In the case of some communities, their proximity to natural amenities for outdoor recreation can also create challenges for building the infrastructure needed to support visitors and new residents. In a 2021 report, the Urban Institute noted that rural communities situated near state or national parks often lack services such as banks, health care facilities, public libraries, schools, and transportation compared to other communities. The wide open spaces needed for outdoor recreation can limit the land available for building, which can put pressure on housing prices as a community grows. And when it comes to housing, the goals of increasing tourism and residency can be in conflict, with an influx of tourists leading to an uptick in second homes and short-term rentals that price out residents.
"Oftentimes communities are so eager to attract external investment that they try to be everything to everyone, and they forget about their core stakeholders, which are their local community and workforce," says Perkins. "It's important to plan ahead and find the right balance between bringing in people from the outside and investing locally to grow at a sustainable rate."

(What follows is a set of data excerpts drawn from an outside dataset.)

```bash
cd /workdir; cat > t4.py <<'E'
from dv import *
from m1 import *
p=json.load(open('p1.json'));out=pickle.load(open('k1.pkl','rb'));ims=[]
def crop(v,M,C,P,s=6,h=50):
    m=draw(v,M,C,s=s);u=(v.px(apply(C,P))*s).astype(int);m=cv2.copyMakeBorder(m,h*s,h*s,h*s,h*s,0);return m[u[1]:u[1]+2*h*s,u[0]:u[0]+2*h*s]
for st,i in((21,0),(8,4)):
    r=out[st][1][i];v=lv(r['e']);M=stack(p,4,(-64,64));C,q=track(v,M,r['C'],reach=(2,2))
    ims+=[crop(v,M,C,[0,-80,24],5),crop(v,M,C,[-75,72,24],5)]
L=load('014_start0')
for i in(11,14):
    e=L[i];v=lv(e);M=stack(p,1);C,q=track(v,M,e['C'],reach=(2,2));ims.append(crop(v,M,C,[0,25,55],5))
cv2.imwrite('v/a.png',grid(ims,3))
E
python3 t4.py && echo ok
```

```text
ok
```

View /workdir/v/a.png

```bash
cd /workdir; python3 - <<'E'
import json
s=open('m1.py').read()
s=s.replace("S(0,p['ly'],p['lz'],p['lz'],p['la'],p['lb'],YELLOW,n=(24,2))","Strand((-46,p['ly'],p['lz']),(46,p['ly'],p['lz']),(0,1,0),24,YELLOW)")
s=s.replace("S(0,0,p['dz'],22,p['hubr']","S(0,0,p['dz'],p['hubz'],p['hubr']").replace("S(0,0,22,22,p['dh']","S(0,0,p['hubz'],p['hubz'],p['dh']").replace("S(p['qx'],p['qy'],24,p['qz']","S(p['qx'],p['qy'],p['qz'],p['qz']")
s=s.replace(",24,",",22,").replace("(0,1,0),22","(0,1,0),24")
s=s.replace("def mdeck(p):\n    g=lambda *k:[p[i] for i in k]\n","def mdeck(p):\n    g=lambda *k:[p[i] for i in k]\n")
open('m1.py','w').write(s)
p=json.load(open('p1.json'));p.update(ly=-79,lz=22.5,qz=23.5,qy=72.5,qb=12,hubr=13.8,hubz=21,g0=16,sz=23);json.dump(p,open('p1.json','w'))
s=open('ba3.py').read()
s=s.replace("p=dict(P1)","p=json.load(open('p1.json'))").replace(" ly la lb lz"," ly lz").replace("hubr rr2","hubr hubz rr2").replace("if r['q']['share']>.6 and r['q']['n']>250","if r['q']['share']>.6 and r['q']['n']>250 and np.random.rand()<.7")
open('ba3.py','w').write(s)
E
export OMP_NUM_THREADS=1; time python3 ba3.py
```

Communities considering reorienting their local economy around the outdoors may also wonder if the surge in demand for fresh air brought about by the pandemic will persist long enough for such a development strategy to pay off. While no one can predict the future, there are some indications that the ways we live and work have shifted in lasting ways.
The prevalence of working from home has come down from the highs seen in the spring of 2020, and workers are returning to the office, but the share of days worked from home remains well above pre-pandemic levels as many workplaces have settled into a hybrid schedule. Many parks, such as those in Virginia, continue to report record attendance. The increasing number of states establishing offices of outdoor recreation demonstrates a growing commitment to investing in natural amenities. And health care professionals are increasingly touting the mental and physical health benefits of being outside.
"Taking a walk outside has only ever made me feel better than before I started, and I think more people are recognizing the same thing," says Perkins. "That bodes well for this generation to be long-term recreation participants and advocates."
Readings
"Recreation Counties Attracting New Residents and Higher Incomes." Headwaters Economics, January 2019.
Tolan, Michael. "Outdoor Recreation & Economic Diversification in Resource-Dependent Communities." Headwaters Economics, 2022.
Weinstein, Amanda L., Michael Hicks, and Emily Wornell. "An Aggregate Approach to Estimating Quality of Life in Micropolitan Areas." The Annals of Regional Science, 2023, vol. 70, pp. 447-476.